The one where I become batman

The one where I become batman

I’ve been especially stymied in writing by a series of unfortunate events that would make Lemony Snickets wince in sympathetic ball-pain. Some of this is good pressure, others is bad pressure. No matter, it all must be borne and overcome. Most of it is professional, and most of it I can’t really talk about. One thing is only partially private, and I can talk about it if I want to .

So, let’s see if I can buy off my laziness of the last few months on this blog by letting you in on some juicy mental damage.

The Story of how I became BATMAN. Or: Pinched nerves on $0 a day!

I work at a sporting goods retailer,  normally spelled G-U-N S-T-O-R-E to most people in America. Don’t be surprised. Quite a few entertainers are gun enthusiasts, both living and dead. That being said, I actually sell firearms, and manage a gun range in Cincinnati, Oh.

A few days ago, I get a frantic call from a woman I’ll call Beth. Beth called in breathlessly, saying Clyde was coming in, Clyde had made threats against her and himself. He was armed, and was planning to shoot himself on the range.

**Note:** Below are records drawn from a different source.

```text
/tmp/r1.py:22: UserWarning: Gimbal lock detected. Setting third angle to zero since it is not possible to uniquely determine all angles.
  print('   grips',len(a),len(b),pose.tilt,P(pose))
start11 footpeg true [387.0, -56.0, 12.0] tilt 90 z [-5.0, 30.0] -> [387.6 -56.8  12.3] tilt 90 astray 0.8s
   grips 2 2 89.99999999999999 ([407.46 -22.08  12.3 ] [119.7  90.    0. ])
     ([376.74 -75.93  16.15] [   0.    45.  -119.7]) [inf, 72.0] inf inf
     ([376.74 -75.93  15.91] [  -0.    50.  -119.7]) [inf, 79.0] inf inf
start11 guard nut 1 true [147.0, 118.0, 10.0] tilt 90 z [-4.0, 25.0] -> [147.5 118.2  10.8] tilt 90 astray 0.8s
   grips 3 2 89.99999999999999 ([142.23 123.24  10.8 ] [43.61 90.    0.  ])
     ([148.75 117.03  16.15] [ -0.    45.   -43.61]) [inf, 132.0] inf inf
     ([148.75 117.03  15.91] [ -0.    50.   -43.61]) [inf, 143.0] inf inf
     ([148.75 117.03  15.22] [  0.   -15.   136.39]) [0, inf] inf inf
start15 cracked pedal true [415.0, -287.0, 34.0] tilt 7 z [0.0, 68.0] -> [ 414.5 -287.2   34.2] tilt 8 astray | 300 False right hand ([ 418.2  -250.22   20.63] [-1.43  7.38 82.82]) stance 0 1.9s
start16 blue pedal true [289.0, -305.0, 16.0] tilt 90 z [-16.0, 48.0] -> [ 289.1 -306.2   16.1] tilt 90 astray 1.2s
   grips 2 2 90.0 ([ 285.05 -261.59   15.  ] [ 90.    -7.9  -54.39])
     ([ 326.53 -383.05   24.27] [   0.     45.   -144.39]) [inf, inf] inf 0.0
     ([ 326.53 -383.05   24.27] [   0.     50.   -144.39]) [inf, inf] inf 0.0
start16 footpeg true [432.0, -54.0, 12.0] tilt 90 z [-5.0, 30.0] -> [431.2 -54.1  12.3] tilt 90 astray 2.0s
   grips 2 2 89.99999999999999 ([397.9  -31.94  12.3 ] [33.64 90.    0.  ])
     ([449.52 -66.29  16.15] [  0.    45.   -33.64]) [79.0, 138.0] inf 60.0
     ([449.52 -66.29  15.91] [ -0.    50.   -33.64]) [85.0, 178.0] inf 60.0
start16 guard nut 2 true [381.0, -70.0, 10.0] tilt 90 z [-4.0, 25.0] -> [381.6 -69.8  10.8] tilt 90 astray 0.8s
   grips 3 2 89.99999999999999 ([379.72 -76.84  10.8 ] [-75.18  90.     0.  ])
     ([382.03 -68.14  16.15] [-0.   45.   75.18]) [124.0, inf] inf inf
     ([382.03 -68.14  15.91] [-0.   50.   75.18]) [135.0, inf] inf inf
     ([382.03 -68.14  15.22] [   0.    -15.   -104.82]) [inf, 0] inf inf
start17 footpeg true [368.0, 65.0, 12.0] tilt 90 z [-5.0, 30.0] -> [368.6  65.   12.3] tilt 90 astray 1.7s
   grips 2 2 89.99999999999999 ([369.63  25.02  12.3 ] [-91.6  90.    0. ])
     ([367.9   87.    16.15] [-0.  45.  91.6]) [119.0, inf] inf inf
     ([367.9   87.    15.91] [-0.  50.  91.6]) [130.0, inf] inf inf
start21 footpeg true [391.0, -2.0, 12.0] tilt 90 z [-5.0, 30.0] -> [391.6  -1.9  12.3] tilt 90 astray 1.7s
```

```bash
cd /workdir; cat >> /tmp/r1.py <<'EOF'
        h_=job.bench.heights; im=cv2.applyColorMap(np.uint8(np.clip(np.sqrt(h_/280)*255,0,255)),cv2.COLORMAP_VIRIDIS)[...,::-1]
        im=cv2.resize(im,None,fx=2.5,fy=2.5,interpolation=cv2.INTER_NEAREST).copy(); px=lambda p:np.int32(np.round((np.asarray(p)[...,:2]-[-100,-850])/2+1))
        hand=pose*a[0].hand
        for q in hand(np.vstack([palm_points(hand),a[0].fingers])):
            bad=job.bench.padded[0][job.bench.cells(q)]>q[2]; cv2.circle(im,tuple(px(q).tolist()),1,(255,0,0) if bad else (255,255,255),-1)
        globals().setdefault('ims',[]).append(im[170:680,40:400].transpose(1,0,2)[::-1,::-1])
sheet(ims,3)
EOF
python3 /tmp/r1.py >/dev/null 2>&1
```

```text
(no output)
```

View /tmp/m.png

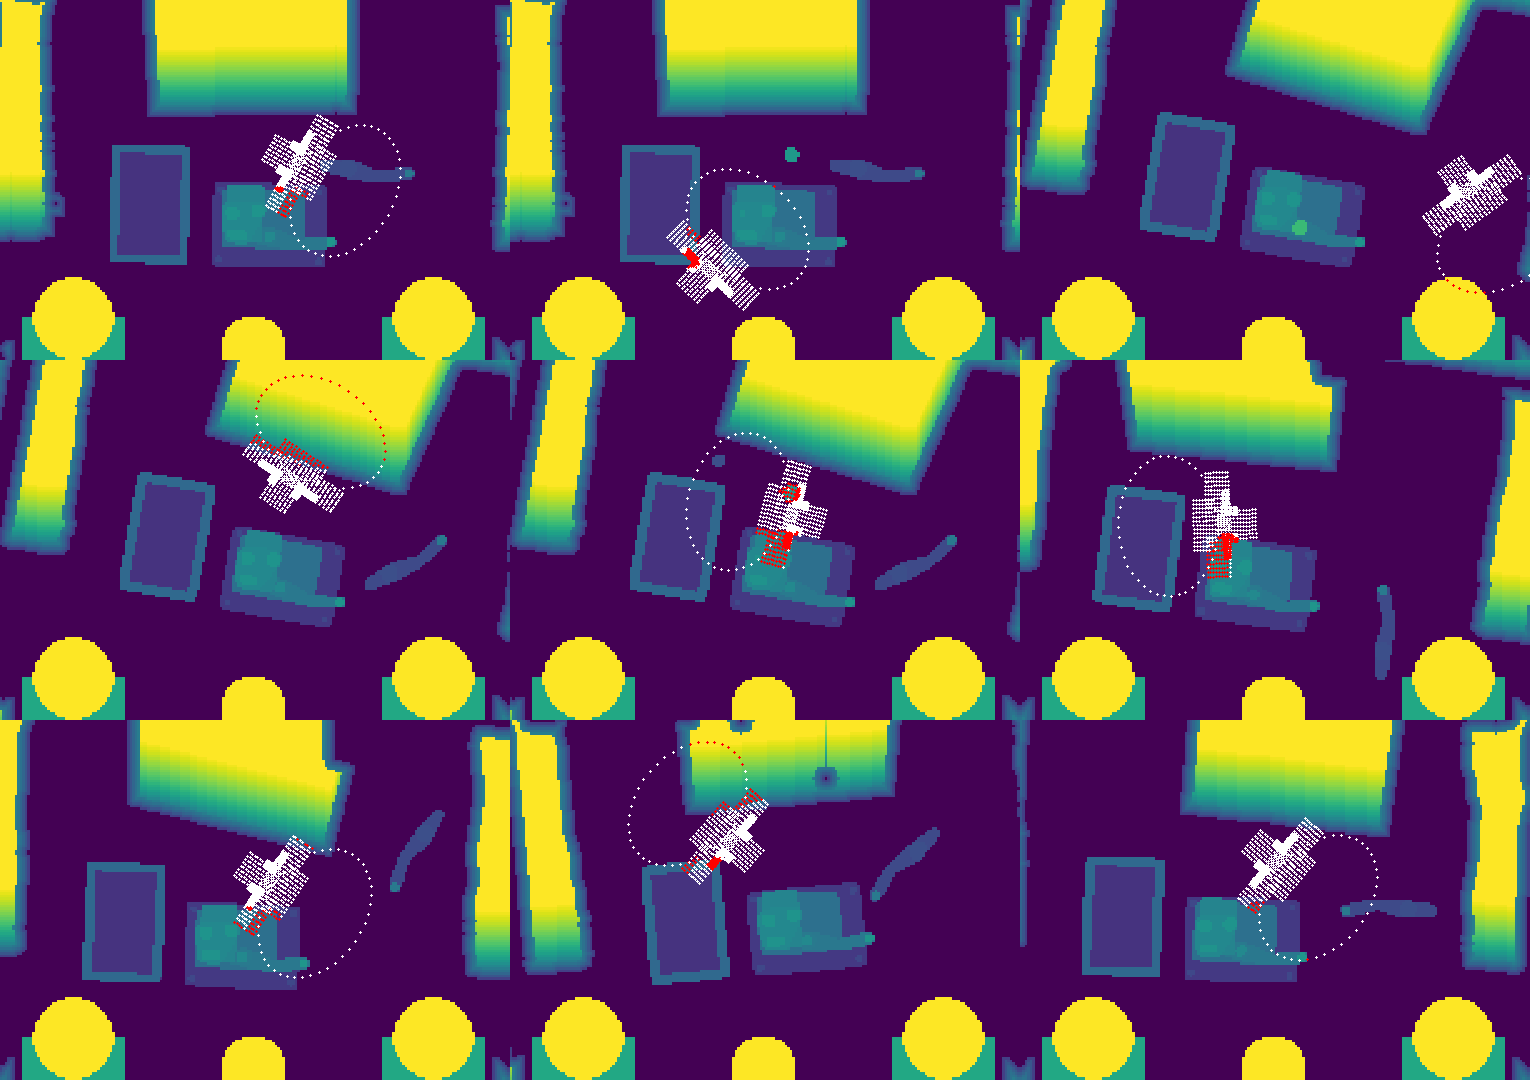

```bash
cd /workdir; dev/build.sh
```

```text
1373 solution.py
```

We get this call once or twice a year. Never does the guy ever show. So I had no problem telling her that we would do all that we could, but that was very little. She needed to CALL THE POLICE. The police, after all, are the professionals. They are trained and paid to handle this kind of feces next to this particular brand of oscillating ventilator. I warned my coworkers and… yep, dude shows up.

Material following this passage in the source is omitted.